For mid-wealth individuals, the answer isn't so clear. The average annual premiums for policies sold to seniors run around $3,500 per year. But few—if any—policies pay 100% of the daily private pay rate, currently about $250 per day. Policies typically pay $150 a day. So, even a resident with a policy will have to dig into savings to pay the difference.
But instead of buying a policy and paying premiums, the consumer could set aside savings for long-term care. At $3,500 a year, in 20 years he or she could have $70,000 plus interest. In the statistical unlikelihood they end up in a nursing home, they could use these savings to pay the bills.
Admittedly, if a stay in a nursing home exceeds the set-aside savings, they will be worse off than if they had long-term-care insurance. On the other hand, if their stay doesn't exhaust their savings, they will have kept their money and done better than if they had insurance. It's a risk either way.
Some proponents tout Partnership Policies as a good solution for mid-wealth consumers, because they allow purchasers to retain more than the usual amount of savings and still qualify for Medicaid to pay their long-term-care costs. But before buying one of these policies, consumers need to ask two basic questions, "How long do I need to be in a nursing home before I can qualify for Medicaid?" and "Do I really want to end up on Medicaid?"
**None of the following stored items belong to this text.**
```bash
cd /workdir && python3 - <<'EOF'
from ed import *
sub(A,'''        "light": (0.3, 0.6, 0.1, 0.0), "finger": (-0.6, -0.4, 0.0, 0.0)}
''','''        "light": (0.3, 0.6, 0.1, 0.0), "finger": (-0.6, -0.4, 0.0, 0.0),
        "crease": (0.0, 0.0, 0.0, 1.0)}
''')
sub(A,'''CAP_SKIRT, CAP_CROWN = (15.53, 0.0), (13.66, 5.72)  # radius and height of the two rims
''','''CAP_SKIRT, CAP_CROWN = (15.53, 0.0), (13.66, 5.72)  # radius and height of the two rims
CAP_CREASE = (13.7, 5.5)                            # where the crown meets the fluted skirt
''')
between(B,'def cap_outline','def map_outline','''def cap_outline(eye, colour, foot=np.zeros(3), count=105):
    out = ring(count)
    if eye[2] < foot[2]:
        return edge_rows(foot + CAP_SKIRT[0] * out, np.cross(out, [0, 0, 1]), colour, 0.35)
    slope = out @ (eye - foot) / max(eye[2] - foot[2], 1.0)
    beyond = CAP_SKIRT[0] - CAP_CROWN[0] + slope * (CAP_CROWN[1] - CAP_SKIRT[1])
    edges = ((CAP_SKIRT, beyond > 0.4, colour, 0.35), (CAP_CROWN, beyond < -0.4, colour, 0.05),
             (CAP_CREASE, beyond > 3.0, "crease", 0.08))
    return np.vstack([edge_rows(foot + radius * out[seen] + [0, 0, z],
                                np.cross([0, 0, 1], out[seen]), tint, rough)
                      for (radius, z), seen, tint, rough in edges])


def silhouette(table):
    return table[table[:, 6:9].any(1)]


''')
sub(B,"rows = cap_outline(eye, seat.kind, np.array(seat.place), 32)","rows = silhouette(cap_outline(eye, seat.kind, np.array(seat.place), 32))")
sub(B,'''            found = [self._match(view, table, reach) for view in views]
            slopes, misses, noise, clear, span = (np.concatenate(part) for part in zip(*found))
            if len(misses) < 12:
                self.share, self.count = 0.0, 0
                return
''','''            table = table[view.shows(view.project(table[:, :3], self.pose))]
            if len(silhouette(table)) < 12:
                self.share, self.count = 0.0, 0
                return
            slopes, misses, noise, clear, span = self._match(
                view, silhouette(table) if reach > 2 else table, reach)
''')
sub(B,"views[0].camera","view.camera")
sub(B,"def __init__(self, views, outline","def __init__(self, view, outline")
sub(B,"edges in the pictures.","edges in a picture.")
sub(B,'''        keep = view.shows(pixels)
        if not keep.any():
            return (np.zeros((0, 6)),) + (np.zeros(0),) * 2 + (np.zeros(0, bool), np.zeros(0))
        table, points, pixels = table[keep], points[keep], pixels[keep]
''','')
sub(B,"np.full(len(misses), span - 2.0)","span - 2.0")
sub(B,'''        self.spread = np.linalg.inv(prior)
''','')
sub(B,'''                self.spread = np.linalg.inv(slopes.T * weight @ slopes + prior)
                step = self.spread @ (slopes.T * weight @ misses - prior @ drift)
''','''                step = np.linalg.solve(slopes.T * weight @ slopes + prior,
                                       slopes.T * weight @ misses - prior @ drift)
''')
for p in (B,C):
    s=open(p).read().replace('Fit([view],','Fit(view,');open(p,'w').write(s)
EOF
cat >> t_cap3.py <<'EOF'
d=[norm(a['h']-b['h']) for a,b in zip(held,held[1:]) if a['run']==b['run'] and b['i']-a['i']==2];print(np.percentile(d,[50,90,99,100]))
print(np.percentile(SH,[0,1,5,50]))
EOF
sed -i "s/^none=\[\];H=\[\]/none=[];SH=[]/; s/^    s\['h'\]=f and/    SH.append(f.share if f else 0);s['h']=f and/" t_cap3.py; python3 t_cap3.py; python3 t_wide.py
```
Indeed, getting onto Medicaid may be a phantom value. Even if a Partnership Policy holder were to survive in a nursing home long enough to shield their assets, would he or she really want to give up their private room to spend their remaining days in a Medicaid ward?
Buying any insurance can be considered a gamble. But with long-term-care policies, the high cost and the low probability of qualifying for benefits add up to a losing bet for most consumers.